Food was procured for him. So he began to eat And, when he had finished, he even went to sleep.
Meanwhile, the child, on its part, had squeezed itself out of the hole wherein it had been put and, again, with its umbilical cord hanging on:

Father, wait for me,
Father, wait for me,
The little wombless.
Who is it that has eaten my mother?
The little wombless . . . !
How swollen are those eyes!
Wait until the little wombless comes.

The people listened in the direction of the path. . . . “That thing which comes speaking indistinctly, what is it? “ . . It seems to be a person. . . . What is it? . . . It looks, man, like a child killed by you on the road. . . . And now, when we look at your way of sitting, you seem to be only half-seated.”
“It cannot be the child, Mother; it remained at home.” The man had just got up to shake himself a little. And his little child, too, was coming with all speed! It was already near, with its mouth wide open:

Father, wait for me,
Father, wait for me,
The little wombless.
Who is it that has eaten my mother?
The little wombless . . . !
How swollen are those eyes!
Wait until the little wombless comes.

Everyone was staring. They said, “There comes a little red thing. It still has the umbilical cord hanging on.”
Inside of the hut there, where the man stood, there was complete silence.
Meanwhile the child was coming on feet and buttocks with its mouth wide open, but still at a distance from its grandmother’s hut. “Straight over there!” noted everyone.
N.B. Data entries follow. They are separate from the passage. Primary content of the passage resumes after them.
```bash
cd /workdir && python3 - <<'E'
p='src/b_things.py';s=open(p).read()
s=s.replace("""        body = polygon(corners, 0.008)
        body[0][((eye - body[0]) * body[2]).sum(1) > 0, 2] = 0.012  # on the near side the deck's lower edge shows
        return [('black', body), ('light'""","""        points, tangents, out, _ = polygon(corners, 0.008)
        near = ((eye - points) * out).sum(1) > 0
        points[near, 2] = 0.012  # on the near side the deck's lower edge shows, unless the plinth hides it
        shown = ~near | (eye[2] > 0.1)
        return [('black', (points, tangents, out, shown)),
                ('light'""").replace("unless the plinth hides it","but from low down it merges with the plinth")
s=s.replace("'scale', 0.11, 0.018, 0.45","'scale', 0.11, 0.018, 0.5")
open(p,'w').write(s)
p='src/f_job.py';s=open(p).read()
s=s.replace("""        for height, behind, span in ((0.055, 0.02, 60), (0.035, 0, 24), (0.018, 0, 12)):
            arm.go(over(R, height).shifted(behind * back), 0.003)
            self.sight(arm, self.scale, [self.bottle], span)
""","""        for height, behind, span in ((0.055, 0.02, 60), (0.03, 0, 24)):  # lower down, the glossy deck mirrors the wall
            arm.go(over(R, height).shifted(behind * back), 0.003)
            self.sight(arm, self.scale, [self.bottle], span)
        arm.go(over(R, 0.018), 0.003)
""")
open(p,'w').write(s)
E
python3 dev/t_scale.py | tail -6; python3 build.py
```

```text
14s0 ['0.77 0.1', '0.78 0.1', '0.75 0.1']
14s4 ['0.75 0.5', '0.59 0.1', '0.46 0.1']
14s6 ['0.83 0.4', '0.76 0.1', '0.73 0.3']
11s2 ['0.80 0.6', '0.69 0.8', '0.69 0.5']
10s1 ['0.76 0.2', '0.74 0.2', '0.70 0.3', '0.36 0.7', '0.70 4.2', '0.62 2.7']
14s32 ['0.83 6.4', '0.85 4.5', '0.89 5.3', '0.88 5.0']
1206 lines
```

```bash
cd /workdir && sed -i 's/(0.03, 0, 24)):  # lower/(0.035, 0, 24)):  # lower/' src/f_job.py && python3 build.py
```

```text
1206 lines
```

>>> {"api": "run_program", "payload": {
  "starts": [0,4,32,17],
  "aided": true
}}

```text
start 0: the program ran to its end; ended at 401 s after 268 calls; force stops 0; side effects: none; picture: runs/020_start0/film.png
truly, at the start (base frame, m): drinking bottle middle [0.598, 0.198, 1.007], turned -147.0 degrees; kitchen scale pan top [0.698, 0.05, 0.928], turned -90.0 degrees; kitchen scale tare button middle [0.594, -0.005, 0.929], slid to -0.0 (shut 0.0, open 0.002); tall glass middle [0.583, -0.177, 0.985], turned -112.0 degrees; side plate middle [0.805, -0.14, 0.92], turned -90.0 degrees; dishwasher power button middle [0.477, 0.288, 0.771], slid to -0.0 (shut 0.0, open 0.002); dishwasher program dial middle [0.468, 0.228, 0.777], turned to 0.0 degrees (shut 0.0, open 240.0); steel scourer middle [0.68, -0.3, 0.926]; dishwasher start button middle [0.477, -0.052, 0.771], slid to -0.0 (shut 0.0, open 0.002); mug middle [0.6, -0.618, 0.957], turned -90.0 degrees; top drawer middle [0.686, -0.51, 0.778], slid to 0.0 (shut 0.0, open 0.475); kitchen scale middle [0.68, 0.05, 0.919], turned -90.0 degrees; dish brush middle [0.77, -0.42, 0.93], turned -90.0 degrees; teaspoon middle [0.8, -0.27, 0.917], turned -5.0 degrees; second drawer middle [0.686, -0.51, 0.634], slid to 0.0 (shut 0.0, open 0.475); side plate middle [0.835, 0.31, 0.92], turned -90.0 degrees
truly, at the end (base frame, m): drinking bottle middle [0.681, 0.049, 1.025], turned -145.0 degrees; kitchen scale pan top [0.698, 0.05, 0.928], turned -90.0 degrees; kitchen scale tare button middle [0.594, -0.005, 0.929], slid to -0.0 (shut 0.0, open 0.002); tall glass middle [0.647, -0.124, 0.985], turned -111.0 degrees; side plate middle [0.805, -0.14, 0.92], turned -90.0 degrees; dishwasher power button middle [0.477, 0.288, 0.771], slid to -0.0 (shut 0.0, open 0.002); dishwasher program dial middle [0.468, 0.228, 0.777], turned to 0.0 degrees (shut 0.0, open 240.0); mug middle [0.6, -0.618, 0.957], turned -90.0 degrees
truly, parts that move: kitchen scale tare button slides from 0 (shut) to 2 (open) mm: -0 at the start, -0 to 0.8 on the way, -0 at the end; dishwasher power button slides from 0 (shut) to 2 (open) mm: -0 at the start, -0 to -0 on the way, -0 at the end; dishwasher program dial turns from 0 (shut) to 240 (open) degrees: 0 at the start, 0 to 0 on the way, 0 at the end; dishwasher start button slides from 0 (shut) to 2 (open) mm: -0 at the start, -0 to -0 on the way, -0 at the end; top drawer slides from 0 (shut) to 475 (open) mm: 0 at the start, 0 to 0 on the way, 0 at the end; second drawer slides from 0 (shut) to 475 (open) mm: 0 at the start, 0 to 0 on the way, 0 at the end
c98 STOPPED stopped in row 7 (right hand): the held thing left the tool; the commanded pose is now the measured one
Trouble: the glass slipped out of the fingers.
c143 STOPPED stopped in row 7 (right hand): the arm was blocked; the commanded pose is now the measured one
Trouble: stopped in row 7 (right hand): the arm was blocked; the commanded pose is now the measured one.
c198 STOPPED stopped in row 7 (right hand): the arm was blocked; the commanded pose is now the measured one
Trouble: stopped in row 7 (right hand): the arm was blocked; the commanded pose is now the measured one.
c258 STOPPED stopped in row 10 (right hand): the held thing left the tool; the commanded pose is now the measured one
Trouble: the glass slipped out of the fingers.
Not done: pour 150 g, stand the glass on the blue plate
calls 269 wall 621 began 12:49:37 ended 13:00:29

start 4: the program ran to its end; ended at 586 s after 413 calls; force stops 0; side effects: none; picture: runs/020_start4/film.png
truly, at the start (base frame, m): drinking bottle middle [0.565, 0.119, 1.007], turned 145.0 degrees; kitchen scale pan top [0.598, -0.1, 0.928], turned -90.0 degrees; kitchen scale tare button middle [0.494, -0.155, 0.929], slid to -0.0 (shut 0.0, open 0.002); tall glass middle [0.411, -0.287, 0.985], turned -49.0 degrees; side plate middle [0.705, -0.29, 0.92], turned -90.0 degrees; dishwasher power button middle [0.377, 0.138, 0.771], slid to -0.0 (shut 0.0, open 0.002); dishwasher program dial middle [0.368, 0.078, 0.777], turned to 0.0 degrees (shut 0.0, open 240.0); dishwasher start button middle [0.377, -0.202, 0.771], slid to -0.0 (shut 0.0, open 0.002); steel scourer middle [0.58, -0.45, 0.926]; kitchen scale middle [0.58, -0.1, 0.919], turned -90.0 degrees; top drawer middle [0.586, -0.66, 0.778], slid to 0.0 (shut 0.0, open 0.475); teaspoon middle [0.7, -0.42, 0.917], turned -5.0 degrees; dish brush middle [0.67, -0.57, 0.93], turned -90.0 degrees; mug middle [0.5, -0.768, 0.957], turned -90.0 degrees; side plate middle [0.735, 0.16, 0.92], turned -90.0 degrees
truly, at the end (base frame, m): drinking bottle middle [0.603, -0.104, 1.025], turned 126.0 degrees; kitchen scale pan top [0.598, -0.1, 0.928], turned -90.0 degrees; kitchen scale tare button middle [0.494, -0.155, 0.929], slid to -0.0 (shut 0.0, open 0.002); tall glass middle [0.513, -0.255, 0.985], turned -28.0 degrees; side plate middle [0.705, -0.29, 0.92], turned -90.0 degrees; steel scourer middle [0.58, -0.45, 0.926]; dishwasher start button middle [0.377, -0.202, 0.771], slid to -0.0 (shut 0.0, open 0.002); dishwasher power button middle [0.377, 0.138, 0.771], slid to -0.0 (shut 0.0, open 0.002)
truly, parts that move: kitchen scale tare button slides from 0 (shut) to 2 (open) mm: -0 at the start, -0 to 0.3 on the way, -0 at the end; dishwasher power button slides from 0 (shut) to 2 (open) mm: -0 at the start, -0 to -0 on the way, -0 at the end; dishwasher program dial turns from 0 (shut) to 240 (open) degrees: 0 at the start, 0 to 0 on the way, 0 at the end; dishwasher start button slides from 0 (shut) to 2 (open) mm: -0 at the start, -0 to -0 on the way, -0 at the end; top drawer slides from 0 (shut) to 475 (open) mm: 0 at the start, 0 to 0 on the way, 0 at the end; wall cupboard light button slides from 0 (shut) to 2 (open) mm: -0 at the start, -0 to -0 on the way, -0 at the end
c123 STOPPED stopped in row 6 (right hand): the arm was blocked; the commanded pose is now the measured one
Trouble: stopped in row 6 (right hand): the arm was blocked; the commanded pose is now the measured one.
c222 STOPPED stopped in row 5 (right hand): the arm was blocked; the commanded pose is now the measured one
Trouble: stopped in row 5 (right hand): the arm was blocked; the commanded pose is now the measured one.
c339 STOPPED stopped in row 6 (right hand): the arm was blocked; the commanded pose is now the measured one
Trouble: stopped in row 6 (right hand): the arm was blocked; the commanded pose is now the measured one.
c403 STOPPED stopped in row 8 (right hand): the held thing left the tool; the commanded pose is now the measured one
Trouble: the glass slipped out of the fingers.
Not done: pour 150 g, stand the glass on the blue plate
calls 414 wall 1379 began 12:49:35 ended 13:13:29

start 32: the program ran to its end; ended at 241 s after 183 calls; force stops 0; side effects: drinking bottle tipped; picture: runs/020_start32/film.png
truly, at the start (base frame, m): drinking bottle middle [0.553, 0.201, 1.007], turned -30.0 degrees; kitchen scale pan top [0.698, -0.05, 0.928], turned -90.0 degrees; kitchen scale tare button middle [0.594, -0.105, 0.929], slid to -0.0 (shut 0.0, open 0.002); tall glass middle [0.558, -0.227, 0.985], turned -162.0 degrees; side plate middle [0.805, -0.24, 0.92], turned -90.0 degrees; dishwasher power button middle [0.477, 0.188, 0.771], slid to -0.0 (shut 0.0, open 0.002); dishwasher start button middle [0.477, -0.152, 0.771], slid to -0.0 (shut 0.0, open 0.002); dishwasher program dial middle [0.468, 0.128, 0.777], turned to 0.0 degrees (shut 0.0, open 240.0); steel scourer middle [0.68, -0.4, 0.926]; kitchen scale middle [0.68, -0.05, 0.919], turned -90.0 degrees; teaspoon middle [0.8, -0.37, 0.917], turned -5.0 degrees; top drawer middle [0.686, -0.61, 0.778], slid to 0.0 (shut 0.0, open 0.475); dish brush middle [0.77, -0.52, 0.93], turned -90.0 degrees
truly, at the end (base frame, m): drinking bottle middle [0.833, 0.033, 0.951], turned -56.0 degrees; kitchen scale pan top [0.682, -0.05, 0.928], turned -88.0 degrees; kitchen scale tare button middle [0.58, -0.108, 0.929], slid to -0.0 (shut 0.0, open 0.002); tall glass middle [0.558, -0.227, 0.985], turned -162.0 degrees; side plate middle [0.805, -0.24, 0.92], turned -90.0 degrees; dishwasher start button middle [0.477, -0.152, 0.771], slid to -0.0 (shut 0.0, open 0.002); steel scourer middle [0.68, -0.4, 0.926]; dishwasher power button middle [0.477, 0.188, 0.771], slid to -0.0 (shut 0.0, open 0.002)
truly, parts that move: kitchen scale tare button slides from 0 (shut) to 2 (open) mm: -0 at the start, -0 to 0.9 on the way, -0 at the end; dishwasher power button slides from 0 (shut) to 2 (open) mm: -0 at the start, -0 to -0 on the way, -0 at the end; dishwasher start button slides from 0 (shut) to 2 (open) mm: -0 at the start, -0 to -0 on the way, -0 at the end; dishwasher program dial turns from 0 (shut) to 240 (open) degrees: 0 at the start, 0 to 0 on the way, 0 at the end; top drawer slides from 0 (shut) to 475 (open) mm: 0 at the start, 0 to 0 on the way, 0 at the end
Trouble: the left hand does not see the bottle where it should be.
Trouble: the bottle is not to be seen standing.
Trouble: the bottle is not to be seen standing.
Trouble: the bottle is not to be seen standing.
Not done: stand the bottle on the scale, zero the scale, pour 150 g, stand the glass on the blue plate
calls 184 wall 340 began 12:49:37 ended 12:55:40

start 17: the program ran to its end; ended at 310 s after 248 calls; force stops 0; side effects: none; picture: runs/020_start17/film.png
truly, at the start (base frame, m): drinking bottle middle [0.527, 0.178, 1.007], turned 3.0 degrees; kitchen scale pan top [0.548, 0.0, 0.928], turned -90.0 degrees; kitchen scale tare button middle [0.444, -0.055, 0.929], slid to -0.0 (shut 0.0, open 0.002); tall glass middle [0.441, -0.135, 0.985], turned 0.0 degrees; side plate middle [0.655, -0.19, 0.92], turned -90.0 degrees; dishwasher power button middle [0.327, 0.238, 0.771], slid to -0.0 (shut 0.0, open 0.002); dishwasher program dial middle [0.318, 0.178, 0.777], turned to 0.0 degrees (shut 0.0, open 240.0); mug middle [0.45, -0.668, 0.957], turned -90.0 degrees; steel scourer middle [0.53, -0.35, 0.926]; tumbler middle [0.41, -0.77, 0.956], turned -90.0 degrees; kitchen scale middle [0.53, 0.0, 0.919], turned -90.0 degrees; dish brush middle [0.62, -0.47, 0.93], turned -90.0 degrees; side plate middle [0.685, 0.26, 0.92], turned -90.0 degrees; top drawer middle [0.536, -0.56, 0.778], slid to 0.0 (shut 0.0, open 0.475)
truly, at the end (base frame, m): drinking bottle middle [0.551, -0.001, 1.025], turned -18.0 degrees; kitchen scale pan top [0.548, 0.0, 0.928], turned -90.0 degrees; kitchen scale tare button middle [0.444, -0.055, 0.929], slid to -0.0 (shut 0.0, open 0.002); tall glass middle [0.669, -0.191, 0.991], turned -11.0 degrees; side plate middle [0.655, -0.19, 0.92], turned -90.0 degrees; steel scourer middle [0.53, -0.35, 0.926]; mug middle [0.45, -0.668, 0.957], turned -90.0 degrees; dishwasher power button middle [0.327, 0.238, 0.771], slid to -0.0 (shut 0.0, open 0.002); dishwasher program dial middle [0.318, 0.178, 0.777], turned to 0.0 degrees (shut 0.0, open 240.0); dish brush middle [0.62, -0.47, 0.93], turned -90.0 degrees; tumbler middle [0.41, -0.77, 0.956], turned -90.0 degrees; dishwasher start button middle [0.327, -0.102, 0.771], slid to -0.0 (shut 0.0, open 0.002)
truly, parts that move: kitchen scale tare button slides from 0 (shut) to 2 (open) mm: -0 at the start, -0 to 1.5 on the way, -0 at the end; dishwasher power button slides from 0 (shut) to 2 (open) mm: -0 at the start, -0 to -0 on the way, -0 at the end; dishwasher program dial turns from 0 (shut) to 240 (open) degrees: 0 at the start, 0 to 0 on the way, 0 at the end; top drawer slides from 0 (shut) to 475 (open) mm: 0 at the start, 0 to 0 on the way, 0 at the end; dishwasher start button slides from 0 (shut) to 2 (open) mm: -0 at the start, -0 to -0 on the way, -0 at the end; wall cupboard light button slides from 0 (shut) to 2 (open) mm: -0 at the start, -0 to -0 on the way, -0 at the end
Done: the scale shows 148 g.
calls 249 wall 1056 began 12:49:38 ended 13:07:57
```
The grandmother looked toward the road and noticed that the little thing was perspiring, and what speed! Then the song:

Father, wait for me,
Father, wait for me,
The little wombless.
Who is it that has eaten my mother?
The little wombless . . . !
How swollen are those eyes!
Wait until the little wombless comes.

Bakoo! It scarcely reached its grandmother’s hut when it jumped into it . . . and up on the bed:

Father, wait for me,
Father, have you come?
Yes, you have eaten my mother.
How swollen those eyes!
Wait till the little wombless comes.

Then the grandmother put this question to the man: “Now what sort of song is this child singing? Have you not killed our daughter?”
She had scarcely added, “Surround him!” when he was already in their hands. His very brothers-in-law lied him. And then . . . all the assegais were poised together in one direction, everyone saying, “Now today you are the man who killed our sister. . . .”
Then they just threw the body away there to the west. And the grandmother picked up her little grandchild.